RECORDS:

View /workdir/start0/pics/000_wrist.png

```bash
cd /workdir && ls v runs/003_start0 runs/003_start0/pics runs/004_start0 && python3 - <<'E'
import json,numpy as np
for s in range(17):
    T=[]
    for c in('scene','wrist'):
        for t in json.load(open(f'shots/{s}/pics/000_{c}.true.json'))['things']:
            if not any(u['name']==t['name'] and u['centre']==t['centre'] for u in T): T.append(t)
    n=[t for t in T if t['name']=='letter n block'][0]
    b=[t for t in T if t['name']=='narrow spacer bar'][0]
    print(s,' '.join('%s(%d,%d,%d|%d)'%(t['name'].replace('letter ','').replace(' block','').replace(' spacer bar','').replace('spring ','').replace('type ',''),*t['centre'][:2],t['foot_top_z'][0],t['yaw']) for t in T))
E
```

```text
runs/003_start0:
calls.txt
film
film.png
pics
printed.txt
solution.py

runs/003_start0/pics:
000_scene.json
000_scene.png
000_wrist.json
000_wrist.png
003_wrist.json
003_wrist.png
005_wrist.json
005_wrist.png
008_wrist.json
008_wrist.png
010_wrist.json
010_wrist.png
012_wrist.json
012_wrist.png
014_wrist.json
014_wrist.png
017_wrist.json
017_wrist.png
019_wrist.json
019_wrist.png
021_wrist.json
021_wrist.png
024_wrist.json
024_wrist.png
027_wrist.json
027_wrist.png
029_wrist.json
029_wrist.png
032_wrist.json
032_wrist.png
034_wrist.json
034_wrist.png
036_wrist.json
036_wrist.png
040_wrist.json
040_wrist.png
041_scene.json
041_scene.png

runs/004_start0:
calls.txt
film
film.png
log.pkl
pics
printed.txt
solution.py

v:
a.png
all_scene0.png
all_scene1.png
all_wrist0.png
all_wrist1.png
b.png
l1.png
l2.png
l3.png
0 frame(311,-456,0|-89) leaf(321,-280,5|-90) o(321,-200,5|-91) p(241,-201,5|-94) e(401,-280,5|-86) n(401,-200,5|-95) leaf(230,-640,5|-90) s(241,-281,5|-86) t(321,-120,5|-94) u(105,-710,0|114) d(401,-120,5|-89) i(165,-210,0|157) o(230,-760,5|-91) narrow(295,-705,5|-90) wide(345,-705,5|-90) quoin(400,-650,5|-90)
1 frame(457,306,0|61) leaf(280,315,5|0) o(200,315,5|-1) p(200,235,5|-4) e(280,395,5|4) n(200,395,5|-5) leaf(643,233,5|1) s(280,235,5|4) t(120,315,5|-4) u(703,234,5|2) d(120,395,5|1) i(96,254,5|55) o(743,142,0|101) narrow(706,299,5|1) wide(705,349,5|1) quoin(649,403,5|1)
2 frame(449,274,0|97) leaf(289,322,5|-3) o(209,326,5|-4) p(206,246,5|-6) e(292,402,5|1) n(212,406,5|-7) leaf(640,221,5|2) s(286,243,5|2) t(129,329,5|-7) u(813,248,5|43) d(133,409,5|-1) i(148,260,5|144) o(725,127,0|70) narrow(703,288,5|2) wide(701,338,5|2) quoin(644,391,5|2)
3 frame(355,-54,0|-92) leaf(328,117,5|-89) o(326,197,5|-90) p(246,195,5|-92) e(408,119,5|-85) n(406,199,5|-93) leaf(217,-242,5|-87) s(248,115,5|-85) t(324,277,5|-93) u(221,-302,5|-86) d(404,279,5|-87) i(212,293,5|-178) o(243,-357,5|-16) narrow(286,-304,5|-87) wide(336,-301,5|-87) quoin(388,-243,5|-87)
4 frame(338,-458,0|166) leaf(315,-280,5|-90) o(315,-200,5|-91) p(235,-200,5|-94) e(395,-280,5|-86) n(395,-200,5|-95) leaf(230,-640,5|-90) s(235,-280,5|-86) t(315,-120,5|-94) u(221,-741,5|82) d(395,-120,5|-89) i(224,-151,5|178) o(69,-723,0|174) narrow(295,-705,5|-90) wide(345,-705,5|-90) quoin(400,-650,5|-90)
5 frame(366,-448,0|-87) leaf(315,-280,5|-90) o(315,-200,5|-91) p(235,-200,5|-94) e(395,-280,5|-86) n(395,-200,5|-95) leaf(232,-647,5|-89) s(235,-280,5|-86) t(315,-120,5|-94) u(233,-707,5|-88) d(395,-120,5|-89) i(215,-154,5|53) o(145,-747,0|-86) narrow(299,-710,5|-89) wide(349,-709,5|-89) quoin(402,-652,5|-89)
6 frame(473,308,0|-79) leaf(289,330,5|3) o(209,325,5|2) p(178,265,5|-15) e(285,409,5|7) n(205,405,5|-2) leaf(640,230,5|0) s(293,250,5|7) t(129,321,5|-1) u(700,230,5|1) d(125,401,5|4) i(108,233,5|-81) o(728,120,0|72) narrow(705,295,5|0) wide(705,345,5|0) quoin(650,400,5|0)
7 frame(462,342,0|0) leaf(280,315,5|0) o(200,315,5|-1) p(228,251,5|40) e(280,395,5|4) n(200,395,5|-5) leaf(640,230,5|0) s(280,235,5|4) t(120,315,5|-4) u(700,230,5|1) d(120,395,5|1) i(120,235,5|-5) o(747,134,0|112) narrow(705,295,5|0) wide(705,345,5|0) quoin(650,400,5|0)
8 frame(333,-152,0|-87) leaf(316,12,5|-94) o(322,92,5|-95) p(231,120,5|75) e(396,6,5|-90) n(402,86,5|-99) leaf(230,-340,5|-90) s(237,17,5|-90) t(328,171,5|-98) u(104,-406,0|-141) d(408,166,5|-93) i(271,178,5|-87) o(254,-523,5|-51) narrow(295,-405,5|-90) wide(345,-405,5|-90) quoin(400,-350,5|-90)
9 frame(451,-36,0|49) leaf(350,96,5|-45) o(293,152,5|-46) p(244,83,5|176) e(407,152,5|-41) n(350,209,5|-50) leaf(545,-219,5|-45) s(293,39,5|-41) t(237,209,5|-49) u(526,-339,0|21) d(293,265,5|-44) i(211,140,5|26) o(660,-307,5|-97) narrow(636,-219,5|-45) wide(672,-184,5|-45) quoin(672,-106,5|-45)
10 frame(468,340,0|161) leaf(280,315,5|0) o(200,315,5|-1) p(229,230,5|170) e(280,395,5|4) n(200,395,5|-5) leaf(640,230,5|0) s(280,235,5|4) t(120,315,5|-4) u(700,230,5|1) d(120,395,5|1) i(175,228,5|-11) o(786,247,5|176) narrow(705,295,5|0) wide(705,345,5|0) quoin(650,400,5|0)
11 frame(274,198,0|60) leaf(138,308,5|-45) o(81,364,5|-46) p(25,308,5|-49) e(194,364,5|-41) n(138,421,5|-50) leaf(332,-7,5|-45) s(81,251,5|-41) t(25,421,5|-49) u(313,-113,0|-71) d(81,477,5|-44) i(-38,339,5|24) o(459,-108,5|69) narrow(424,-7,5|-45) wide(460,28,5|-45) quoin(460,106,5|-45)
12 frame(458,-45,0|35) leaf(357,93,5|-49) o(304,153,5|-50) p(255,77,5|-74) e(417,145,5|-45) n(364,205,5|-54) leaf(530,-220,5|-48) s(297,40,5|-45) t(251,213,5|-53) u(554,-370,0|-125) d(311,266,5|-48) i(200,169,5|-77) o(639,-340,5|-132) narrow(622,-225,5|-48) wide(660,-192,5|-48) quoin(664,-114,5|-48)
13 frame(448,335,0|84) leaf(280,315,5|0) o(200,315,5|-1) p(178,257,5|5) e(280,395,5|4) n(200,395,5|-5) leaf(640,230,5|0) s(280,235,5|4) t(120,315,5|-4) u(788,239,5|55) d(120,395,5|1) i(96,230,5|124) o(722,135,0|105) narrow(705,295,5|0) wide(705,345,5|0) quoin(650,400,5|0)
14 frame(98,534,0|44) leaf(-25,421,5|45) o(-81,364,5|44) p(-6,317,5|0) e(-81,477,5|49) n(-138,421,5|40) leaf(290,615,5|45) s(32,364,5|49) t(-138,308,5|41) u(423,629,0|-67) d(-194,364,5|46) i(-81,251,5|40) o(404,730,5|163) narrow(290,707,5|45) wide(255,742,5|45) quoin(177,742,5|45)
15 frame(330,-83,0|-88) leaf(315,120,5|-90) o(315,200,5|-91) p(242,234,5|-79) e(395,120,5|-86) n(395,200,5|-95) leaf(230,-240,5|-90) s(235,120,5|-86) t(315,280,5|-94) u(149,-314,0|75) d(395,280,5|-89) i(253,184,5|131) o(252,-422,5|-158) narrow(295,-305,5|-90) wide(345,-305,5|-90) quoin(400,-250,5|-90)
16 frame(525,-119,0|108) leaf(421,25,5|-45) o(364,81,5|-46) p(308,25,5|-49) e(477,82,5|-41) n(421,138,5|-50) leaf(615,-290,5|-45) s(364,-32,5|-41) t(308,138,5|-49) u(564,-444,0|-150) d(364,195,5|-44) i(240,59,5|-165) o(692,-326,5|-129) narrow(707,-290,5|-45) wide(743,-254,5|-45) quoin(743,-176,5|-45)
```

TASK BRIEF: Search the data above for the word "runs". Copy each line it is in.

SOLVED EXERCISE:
cd /workdir && ls v runs/003_start0 runs/003_start0/pics runs/004_start0 && python3 - <<'E'
runs/003_start0:
runs/003_start0/pics:
runs/004_start0:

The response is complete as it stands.